Die Entwicklungsländer tragen die Last von 97 Prozent aller unsicheren Abtreibungen. Mehr als die Hälfte aller unsicheren Schwangerschaftsabbrüche finden in Asien statt, die meisten davon in Süd- und Zentralasien. In Lateinamerika und Afrika ist die Mehrheit (etwa drei von vier) aller Abtreibungen unsicher. In Afrika findet fast die Hälfte aller Abtreibungen unter den unsichersten Bedingungen statt. Insgesamt sind Abbrüche in 24 Ländern auf der Welt komplett verboten, darunter auch europäische wie Malta oder Andorra. In weiteren 50 Ländern und Regionen sind Schwangerschaftsabbrüche nur dann erlaubt, wenn die Gesundheit der Frau gefährdet ist.

Eine Schwangerschaft ist eine anstrengende Sache, der Körper verändert sich komplett, viele Frauen können, zumindest in den letzten Wochen, nicht mehr so arbeiten wie zuvor und eine Geburt birgt nicht nur Gefahren, sondern kann durchaus traumatisch für viele Frauen sein.
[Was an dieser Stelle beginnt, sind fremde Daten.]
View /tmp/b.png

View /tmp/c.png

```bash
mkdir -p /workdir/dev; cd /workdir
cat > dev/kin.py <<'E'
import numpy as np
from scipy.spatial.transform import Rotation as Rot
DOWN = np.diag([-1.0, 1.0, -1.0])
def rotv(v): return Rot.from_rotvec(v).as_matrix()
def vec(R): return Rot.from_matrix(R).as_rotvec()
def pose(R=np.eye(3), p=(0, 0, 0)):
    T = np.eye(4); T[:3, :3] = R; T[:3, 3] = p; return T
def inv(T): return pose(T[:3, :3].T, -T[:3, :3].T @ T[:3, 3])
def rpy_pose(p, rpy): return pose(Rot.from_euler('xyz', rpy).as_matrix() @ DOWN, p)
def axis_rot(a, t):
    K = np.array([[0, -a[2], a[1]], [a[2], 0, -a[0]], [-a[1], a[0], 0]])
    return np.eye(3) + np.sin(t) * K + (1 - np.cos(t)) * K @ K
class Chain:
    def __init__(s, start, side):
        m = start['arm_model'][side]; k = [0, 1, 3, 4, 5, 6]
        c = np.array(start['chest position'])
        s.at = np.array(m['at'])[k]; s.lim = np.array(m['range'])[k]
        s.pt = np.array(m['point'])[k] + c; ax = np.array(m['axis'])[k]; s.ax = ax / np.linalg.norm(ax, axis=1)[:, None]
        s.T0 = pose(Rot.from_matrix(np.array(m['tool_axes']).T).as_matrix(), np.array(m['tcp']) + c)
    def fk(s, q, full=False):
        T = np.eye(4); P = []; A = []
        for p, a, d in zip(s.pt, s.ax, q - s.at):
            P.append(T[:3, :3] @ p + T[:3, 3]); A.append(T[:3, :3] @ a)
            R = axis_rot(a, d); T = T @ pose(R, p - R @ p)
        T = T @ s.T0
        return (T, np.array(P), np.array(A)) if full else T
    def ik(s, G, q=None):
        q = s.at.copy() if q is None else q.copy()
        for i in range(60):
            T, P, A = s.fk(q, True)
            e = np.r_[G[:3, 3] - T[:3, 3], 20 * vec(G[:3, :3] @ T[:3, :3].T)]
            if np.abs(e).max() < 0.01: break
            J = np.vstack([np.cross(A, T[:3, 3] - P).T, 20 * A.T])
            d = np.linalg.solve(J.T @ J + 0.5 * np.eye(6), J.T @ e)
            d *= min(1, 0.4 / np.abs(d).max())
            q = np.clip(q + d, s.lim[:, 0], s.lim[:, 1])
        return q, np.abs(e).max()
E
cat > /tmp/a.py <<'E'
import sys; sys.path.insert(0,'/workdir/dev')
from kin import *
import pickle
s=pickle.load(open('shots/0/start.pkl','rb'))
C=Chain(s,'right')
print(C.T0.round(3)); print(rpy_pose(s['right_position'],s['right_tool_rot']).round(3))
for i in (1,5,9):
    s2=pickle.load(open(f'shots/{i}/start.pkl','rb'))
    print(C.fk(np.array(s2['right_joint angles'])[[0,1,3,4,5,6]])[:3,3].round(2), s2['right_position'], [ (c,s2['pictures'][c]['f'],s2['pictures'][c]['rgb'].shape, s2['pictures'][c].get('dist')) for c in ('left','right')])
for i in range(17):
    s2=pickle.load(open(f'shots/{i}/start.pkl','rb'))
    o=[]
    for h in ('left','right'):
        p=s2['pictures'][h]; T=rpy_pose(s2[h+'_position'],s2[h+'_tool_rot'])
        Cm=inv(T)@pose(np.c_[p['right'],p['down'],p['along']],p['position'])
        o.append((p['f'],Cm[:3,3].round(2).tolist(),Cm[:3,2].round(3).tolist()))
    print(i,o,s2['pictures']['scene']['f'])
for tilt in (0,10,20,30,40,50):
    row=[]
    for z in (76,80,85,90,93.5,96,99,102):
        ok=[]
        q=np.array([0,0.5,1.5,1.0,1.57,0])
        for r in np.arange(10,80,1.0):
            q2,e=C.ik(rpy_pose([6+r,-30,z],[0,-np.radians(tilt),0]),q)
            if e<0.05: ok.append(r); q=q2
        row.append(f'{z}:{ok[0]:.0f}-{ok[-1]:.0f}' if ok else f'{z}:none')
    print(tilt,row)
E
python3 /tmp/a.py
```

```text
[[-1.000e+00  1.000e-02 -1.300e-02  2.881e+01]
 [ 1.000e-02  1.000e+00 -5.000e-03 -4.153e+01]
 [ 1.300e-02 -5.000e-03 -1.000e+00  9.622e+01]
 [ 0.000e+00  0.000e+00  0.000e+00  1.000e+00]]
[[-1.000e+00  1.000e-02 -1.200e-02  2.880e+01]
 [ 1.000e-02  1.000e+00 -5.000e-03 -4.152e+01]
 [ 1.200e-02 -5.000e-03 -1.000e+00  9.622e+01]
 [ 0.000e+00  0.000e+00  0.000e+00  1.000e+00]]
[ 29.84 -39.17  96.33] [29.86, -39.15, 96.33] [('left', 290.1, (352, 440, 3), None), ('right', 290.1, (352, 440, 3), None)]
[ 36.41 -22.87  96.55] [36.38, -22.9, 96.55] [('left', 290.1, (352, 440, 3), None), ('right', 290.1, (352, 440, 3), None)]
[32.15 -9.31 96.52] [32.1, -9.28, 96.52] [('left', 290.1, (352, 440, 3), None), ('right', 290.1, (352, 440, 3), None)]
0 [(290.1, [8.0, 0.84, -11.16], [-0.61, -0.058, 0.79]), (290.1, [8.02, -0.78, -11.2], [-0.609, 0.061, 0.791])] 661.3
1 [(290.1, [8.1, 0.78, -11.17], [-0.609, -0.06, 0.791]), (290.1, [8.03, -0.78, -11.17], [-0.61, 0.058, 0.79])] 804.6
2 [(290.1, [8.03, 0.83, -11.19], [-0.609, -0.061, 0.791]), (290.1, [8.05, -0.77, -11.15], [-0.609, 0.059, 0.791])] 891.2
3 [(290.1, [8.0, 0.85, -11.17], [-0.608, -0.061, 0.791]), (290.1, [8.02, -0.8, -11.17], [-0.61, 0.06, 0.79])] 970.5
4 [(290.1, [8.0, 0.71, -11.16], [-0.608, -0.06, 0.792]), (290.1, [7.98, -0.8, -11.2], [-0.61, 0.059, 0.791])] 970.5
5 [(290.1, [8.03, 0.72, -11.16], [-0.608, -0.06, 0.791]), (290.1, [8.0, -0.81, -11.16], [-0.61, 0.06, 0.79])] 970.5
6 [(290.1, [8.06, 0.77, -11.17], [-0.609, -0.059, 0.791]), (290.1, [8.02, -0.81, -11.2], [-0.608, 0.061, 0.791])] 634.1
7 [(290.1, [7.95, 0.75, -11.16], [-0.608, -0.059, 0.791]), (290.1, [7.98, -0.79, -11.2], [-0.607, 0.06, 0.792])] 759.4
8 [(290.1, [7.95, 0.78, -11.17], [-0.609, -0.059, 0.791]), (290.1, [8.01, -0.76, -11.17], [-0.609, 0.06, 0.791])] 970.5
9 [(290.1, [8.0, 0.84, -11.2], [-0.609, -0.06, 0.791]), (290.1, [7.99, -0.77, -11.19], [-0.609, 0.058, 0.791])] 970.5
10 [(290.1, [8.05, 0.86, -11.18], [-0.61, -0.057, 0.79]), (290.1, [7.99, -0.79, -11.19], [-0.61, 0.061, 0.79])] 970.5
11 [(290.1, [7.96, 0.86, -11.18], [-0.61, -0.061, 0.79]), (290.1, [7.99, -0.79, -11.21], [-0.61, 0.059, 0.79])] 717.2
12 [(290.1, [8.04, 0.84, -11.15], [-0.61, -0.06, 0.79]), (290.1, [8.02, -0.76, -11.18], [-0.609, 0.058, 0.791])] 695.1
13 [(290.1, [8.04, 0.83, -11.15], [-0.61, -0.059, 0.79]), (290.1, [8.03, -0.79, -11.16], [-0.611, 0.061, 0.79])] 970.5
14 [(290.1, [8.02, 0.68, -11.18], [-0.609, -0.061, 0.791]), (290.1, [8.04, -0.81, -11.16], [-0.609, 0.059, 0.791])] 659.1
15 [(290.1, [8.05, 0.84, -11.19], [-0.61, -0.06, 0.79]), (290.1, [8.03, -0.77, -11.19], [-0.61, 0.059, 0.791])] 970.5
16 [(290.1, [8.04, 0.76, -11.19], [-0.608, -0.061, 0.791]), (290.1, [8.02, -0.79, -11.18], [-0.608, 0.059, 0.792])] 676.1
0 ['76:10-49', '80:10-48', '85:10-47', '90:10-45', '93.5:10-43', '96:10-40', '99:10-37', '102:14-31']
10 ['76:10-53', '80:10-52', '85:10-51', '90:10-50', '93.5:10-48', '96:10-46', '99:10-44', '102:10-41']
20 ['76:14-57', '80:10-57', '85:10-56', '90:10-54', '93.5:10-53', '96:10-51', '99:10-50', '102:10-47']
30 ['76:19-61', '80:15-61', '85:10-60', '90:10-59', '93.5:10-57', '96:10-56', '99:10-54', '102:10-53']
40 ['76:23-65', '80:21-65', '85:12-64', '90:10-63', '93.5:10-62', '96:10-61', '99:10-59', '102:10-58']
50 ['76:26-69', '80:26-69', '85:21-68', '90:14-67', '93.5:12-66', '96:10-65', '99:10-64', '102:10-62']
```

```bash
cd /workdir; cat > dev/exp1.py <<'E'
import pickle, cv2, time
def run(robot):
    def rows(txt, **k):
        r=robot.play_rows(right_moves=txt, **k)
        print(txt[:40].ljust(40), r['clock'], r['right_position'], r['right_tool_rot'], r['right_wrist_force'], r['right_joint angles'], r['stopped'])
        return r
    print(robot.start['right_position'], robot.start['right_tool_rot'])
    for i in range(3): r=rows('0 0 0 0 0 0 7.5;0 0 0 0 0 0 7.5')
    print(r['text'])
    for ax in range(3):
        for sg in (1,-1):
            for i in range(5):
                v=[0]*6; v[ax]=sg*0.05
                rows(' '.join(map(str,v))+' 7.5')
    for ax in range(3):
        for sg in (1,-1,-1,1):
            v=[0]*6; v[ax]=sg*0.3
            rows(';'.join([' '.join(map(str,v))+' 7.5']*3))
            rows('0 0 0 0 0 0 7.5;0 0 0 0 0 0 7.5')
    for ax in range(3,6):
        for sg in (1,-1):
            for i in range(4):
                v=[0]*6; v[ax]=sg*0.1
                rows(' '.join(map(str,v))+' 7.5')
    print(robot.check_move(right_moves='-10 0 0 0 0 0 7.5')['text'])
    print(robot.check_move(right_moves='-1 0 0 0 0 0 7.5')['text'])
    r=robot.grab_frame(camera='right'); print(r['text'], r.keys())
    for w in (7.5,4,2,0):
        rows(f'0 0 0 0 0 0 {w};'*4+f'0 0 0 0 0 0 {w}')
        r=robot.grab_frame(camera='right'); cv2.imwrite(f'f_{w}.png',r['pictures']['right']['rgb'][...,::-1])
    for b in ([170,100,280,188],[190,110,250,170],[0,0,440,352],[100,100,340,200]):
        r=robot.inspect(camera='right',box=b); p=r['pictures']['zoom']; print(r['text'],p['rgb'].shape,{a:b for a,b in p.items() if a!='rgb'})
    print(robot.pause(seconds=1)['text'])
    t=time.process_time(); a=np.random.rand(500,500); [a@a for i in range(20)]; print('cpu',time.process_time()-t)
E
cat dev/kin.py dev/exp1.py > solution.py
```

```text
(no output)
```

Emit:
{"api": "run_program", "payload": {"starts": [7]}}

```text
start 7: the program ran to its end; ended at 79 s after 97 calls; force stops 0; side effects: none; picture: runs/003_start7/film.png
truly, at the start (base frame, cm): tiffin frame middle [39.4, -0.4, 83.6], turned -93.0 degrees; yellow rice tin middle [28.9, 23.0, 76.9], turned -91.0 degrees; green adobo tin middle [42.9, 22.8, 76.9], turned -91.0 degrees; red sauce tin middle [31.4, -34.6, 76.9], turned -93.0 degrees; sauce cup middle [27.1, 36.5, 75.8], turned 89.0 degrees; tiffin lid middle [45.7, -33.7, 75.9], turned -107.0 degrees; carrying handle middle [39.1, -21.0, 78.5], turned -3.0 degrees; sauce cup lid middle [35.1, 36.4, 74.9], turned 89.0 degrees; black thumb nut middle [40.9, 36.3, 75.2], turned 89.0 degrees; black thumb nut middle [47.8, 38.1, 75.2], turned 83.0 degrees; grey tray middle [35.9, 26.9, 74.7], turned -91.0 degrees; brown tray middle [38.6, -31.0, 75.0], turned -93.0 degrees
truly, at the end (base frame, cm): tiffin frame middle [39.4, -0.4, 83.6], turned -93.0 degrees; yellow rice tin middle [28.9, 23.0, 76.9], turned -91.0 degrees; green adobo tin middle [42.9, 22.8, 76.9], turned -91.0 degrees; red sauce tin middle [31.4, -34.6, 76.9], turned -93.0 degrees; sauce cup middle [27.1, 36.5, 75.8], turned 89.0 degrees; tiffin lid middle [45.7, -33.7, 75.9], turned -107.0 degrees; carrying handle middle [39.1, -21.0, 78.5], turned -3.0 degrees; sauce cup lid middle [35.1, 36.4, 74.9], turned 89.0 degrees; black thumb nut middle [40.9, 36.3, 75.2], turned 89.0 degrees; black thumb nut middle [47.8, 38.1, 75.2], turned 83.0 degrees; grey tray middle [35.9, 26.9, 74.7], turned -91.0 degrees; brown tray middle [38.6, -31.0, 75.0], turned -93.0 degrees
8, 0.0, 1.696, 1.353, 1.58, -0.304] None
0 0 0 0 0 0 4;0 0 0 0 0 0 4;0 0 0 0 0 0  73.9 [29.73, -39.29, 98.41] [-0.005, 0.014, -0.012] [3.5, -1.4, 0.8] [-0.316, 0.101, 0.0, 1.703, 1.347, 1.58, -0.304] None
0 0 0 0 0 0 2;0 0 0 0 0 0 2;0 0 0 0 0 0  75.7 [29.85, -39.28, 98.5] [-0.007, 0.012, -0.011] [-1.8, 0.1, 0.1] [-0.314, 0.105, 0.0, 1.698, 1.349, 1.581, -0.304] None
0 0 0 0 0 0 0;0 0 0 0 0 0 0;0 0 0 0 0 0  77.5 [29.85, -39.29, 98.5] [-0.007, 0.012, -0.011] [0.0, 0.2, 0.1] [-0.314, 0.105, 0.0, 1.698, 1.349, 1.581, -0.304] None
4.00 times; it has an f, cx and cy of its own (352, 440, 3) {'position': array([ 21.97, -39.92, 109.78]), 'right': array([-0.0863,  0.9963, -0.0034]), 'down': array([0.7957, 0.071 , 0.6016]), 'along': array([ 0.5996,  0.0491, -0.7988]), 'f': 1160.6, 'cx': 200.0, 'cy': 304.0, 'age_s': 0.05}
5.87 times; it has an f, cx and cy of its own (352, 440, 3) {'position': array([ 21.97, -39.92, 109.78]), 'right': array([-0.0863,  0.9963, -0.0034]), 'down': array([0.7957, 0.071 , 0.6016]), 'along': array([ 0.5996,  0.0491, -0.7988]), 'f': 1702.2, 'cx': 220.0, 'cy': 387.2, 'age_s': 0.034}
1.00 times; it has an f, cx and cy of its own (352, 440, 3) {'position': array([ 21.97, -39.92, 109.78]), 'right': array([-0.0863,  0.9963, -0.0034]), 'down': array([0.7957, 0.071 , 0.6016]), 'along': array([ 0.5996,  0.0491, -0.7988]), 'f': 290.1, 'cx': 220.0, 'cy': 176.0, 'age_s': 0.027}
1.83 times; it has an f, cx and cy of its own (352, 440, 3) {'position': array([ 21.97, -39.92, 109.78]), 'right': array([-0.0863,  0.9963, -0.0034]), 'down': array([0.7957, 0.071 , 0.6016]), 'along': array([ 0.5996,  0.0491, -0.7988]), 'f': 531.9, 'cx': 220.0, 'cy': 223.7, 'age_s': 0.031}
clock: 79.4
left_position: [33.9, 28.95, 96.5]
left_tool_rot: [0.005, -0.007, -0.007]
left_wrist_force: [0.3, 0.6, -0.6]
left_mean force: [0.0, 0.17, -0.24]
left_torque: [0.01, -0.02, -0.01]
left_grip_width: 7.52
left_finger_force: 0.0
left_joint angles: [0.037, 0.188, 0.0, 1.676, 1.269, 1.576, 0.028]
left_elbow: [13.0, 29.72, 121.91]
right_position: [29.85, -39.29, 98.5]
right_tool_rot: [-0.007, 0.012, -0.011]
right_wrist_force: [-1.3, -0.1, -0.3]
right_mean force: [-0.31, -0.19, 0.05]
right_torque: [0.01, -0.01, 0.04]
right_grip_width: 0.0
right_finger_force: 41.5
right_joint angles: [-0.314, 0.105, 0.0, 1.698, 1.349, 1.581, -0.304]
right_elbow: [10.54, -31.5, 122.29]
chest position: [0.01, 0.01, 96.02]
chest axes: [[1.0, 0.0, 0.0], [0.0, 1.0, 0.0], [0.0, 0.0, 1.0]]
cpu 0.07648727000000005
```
All das nimmt man in Kauf, wenn man ein Kind möchte – aber wenn man keines will? Und mit der Schwangerschaft beginnt der lebensverändernde Prozess ja erst. Um ein Kind kümmert man sich mehr oder weniger ein ganzes Leben lang, mindestens 16 bis 18 Jahre sogar ziemlich intensiv: Emotional und finanziell. Wie kann man auch nur eine Frau dazu zwingen, diese Verantwortung ungewollt auf sich zu nehmen? Wie kann man glauben, dass auch nur eine Frau ein Kind unnötigerweise abtreiben würde? Eine Abtreibung ist keine schöne Sache, sie hat oft körperliche und psychische Folgen und die meisten Frauen versuchen sicherlich alles, um die Notwendigkeit eines Schwangerschaftsabbruchs zu verhindern.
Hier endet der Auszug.